Waking in Tahsis is a muggy, damp experience. It had been raining all night and it was still coming down hard as I left my Dad and Nardy sleeping the motel room (which was rented from the Tahsis Lounge…convenient). I wandered through remains of an industrial town with rusting pillars and beams like bleaching bones left behind – the evidence. The scene lent itself of a photographic exploration.
Around noon, we went to the West View marina and waited for our “water taxi”. Soon the boat arrived with a couple of Indian kids who were listening to Tupac through the creepy speaker of an iPod. The taller of the two turned out to be our guide, Troy. troy speaks with a thick Canadian Indian accent, which reminded of conversations I have had in Browning. We departed from Tahsis and begin our ~45 miles trip to Eliza Inlet and the Rodgers Fishing Lodge.
After we arrived at the lodge, we quickly threw our gear into our room, and we headed out fishing. The seas were huge, and boat seemed to be thrown into amazing angles of attitude.

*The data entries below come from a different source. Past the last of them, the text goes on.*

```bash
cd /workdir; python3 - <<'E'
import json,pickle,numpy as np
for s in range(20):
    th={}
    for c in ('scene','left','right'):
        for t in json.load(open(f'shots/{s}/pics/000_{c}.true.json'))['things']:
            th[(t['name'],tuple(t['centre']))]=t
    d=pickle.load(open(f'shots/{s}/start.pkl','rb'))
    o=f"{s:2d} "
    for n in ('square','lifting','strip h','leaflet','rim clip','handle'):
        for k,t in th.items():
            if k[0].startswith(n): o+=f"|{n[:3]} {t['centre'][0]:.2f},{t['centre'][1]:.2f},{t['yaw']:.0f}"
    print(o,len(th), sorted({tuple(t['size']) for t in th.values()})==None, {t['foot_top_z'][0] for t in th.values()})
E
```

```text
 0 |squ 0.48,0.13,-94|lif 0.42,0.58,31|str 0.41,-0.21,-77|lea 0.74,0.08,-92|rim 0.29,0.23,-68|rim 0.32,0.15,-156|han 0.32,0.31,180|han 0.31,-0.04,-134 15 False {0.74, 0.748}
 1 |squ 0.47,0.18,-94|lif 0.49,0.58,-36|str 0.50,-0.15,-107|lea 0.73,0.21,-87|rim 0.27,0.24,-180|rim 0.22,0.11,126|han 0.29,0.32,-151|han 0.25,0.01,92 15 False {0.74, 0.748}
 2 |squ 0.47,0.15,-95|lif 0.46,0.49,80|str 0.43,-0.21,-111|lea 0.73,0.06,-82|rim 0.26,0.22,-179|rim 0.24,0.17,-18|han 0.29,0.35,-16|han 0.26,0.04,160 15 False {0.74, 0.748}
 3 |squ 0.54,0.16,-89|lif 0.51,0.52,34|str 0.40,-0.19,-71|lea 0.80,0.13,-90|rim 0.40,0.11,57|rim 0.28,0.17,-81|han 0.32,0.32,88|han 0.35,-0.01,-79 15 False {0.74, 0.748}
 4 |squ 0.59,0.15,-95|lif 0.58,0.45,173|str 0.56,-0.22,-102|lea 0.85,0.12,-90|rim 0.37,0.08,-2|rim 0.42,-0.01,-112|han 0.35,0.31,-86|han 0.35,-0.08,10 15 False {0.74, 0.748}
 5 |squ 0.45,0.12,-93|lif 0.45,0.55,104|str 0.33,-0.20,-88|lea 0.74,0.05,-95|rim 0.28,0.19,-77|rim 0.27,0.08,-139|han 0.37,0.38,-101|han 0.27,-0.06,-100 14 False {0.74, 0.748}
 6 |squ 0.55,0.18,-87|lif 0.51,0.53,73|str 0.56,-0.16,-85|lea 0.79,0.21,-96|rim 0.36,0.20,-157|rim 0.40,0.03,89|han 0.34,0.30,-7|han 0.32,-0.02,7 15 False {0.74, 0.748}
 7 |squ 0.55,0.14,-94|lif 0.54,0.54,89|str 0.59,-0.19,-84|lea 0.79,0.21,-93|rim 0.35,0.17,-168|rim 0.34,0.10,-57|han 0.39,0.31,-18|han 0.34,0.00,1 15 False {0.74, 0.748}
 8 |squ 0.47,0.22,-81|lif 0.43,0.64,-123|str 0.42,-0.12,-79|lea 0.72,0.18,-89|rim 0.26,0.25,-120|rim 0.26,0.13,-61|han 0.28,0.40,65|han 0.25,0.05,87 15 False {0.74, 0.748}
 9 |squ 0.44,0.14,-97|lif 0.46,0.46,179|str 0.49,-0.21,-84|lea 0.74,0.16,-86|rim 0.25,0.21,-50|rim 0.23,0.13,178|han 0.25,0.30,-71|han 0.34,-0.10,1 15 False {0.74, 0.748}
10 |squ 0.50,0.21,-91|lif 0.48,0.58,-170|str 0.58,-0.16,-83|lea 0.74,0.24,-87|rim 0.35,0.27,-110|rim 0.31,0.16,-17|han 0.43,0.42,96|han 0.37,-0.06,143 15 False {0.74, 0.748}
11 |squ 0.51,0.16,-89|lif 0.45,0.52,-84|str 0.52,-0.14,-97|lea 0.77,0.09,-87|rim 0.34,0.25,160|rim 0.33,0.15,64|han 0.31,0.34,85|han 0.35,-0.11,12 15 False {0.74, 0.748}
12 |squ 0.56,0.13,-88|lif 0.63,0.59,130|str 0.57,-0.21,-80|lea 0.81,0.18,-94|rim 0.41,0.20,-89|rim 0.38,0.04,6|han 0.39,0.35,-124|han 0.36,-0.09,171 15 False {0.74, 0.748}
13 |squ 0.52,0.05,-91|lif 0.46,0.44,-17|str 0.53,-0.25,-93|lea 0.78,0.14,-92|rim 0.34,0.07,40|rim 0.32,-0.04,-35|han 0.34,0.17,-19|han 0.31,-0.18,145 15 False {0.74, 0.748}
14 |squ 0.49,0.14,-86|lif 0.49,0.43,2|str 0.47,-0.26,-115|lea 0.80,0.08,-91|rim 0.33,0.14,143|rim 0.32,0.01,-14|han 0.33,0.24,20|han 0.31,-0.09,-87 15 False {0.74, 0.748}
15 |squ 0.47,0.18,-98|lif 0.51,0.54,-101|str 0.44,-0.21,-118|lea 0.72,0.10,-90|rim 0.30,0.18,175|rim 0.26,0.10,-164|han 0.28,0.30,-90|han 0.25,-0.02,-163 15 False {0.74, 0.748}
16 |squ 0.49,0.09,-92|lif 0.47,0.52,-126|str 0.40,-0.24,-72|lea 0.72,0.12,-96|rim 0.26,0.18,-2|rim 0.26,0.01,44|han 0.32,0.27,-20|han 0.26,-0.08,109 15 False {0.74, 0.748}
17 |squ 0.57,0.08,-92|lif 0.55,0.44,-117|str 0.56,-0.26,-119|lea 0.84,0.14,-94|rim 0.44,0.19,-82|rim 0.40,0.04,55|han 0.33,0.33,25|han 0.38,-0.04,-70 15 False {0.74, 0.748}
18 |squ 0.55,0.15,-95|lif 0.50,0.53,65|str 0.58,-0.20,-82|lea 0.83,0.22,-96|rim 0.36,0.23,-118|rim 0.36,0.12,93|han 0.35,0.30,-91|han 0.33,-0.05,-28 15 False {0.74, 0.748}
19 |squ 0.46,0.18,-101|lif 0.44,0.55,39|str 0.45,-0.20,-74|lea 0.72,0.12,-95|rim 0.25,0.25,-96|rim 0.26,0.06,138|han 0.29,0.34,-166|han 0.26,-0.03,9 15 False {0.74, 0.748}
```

I wa fine as long as I looked at the horizon as the Sooty Shearwaters screamed by the boat. Nardy drank his beer and fished, and Dad, well, he didn’t fare so well. We had to retreat to the calmer waters of the leeward side of Rosa Island. I love the way Troy said Rosa, called me as I can do an impression. The first Marbled Murrelets were seen in these waters as we pulled in our first salmon. The fishing trip and birding had begun in earnest now.
As left Rosa Island, the most amazing rainbow span the narrow channel. I have never seen the rainbow with such a low angle.